A travers la Direction générale du développement communautaire et de la promotion de l’équité (DGDCPE), le ministère de la Famille, de l’Action sociale et des Solidarités engage un vaste processus de concertations territoriales dans le cadre de l’élaboration de la Stratégie nationale de l’Équité. L’objectif est clair : réduire les inégalités sociales et territoriales et bâtir une politique sociale plus inclusive, en phase avec la vision Sénégal 2050.
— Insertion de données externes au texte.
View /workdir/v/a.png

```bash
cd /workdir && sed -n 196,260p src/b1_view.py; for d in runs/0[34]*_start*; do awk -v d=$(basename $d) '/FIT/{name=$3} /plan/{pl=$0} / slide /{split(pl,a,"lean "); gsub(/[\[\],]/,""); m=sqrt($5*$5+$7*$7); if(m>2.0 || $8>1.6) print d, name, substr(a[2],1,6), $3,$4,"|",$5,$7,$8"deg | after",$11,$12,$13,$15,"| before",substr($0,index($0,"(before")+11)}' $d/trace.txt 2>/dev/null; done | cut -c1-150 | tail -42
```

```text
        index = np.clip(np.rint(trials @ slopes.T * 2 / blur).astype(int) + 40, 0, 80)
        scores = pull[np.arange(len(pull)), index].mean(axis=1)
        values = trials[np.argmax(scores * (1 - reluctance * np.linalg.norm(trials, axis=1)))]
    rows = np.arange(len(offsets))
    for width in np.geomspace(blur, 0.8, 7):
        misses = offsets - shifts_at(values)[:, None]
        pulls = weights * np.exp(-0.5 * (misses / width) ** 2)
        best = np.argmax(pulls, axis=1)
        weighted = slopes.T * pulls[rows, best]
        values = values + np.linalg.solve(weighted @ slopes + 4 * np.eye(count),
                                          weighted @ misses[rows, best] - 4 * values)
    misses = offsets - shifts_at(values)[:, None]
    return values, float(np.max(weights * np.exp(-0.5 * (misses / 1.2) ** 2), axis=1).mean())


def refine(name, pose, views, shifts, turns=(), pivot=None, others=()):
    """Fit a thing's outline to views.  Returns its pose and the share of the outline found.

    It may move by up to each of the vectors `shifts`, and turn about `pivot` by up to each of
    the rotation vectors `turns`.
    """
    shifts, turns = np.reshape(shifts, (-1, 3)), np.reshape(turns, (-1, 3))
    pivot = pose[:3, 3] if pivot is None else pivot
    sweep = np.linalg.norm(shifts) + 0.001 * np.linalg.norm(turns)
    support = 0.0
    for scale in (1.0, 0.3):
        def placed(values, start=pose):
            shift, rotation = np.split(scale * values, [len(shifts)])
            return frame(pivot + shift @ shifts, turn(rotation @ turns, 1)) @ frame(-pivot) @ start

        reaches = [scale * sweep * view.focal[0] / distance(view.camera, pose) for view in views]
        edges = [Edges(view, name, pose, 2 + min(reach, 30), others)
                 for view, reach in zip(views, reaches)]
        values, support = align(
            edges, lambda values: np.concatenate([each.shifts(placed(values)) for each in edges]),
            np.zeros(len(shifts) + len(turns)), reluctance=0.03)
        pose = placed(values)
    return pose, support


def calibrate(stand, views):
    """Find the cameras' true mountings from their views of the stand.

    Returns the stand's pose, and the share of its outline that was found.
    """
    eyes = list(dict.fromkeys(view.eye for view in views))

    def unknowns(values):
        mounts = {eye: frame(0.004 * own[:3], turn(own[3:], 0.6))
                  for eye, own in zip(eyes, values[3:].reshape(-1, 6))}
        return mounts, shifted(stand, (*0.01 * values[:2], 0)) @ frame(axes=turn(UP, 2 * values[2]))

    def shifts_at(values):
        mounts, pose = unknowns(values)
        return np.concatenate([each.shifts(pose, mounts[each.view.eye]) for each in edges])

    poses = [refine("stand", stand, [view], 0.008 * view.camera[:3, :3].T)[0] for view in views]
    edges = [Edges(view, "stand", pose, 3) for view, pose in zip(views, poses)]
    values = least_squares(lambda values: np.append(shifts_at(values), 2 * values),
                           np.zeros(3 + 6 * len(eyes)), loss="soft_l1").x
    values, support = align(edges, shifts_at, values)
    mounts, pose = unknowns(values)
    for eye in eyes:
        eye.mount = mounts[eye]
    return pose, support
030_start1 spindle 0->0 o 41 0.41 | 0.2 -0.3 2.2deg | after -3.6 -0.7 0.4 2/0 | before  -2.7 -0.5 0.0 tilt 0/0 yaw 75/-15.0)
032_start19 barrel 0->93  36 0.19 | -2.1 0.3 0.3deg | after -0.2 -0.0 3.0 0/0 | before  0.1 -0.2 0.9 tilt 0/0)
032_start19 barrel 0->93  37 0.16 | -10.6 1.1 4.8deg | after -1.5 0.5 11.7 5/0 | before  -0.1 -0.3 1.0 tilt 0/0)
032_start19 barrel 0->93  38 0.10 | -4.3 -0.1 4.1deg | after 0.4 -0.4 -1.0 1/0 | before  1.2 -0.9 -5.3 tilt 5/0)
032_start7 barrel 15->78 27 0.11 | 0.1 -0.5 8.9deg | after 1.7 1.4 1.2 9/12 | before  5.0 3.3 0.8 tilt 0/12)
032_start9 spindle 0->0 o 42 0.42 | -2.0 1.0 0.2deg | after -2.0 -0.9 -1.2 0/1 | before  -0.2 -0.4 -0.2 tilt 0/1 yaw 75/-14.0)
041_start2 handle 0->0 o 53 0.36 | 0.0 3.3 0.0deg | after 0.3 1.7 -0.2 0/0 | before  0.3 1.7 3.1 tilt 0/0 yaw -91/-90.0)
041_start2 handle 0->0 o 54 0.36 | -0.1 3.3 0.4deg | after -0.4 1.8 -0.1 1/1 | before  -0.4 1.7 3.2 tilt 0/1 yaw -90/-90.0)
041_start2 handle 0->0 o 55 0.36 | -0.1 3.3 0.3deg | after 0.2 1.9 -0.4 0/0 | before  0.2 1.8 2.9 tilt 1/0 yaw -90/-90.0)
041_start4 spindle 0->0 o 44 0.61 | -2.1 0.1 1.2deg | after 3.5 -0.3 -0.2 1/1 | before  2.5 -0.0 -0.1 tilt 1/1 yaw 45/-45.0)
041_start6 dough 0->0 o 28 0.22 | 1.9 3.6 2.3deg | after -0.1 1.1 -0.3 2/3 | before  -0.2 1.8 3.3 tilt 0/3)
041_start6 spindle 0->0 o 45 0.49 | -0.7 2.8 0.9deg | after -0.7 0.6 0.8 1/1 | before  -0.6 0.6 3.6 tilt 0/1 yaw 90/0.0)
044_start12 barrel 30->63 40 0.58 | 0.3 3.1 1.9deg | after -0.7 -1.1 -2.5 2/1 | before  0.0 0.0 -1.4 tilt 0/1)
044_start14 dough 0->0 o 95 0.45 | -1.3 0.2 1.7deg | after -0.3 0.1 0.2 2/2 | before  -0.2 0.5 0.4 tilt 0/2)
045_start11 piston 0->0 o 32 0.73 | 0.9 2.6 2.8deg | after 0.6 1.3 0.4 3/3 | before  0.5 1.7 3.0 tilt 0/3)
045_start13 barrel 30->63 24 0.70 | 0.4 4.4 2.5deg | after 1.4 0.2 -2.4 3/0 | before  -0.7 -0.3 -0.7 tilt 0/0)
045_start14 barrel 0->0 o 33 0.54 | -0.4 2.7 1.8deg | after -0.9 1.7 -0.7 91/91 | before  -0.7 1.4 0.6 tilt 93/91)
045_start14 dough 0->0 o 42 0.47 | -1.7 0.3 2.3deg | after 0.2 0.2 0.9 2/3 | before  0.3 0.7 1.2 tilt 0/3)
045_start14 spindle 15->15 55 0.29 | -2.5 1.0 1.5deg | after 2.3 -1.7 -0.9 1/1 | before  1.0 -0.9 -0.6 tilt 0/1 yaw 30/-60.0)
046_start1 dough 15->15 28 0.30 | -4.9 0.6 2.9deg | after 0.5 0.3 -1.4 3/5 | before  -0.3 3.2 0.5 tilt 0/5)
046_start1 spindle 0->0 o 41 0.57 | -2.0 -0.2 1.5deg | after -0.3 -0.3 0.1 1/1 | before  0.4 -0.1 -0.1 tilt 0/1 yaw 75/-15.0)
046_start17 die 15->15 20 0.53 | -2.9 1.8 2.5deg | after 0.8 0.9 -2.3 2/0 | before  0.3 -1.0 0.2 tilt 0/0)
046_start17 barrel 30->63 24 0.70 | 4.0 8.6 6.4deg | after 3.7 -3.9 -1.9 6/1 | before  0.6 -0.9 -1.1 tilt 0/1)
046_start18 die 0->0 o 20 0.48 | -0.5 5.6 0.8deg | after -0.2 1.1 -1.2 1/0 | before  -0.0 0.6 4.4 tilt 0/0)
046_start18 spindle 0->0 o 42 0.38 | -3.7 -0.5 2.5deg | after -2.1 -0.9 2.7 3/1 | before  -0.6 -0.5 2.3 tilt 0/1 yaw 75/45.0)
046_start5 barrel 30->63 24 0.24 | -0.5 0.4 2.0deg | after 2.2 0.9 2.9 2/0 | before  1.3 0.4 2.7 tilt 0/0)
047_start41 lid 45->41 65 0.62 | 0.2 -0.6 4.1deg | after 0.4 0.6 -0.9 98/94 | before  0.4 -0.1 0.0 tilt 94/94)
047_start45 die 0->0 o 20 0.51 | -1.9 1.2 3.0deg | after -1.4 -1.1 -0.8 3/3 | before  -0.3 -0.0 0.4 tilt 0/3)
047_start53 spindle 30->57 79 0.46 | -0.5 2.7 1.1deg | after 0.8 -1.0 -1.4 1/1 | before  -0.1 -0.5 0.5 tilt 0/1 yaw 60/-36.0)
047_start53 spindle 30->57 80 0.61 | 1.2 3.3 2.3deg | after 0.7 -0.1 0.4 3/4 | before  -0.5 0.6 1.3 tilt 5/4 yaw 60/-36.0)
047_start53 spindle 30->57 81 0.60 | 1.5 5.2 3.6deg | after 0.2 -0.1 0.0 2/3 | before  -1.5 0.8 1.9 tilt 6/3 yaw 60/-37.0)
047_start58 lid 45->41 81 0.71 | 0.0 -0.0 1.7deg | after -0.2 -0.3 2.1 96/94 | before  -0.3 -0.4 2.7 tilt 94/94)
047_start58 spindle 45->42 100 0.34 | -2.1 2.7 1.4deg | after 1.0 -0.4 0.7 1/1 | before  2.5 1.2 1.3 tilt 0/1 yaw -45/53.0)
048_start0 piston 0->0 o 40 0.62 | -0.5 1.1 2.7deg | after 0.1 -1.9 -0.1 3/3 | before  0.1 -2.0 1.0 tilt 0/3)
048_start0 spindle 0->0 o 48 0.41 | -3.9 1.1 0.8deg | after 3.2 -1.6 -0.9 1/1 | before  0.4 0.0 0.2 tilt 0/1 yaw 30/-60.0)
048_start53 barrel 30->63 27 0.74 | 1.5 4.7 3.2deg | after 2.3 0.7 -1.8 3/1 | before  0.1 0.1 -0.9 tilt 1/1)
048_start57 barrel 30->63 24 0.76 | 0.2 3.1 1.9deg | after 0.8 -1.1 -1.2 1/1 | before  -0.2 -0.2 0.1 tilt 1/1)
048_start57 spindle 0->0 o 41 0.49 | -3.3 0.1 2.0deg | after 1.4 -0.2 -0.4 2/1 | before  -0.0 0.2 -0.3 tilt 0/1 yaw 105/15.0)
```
Ces concertations doivent permettre de construire, « avec les territoires et pour les territoires, une politique sociale renouvelée », capable de répondre aux réalités vécues par les populations, selon un document parvenu à la rédaction du Soleil.
Malgré les progrès enregistrés ces dernières décennies (amélioration de l’accès à l’éducation, extension de la couverture sanitaire ou encore investissements dans les infrastructures), les inégalités restent importantes. Le ministère de la Famille, de l’Action sociale et des Solidarités dirigé par Maïmouna Dièye souligne que près de 37 % de la population vit encore en situation de pauvreté, avec des écarts marqués selon les régions. Dans certaines zones rurales, « la pauvreté peut concerner plus d’un ménage sur deux ».
Face à cette situation, la future stratégie entend placer la vulnérabilité au cœur des politiques publiques, en accordant une attention particulière aux familles pauvres, aux femmes, aux jeunes, aux personnes âgées ou encore aux personnes handicapées. Avec Aasiya Gaye, Directrice générale de la DGDCPE, l’idée est d’intégrer, dès la conception des politiques publiques, les réalités sociales et territoriales. Ainsi l’objectif de ces concertations est « de donner la parole aux populations, comprendre les réalités locales, identifier les inégalités sociales et territoriales, prendre en compte les difficultés des couches vulnérables et recueillir les besoins et priorités des communautés », pour Mme Gaye.
Autre axe majeur : la territorialisation des politiques sociales. « Les défis ne sont pas les mêmes à Dakar, à Kaffrine, à Kédougou, à Matam ou à Ziguinchor », souligne le ministère, qui plaide pour des réponses adaptées aux réalités de chaque territoire.
Les concertations prévues à travers le pays doivent ainsi permettre d’écouter les populations et d’identifier les priorités locales. Pour les autorités, la construction d’un Sénégal plus équitable « nécessite l’engagement de l’ensemble des acteurs », notamment les collectivités territoriales, la société civile, les partenaires techniques et financiers et le secteur privé.
Avec cette initiative, le gouvernement veut poser les bases d’un développement plus équilibré, où chaque territoire et chaque citoyen trouvent leur place.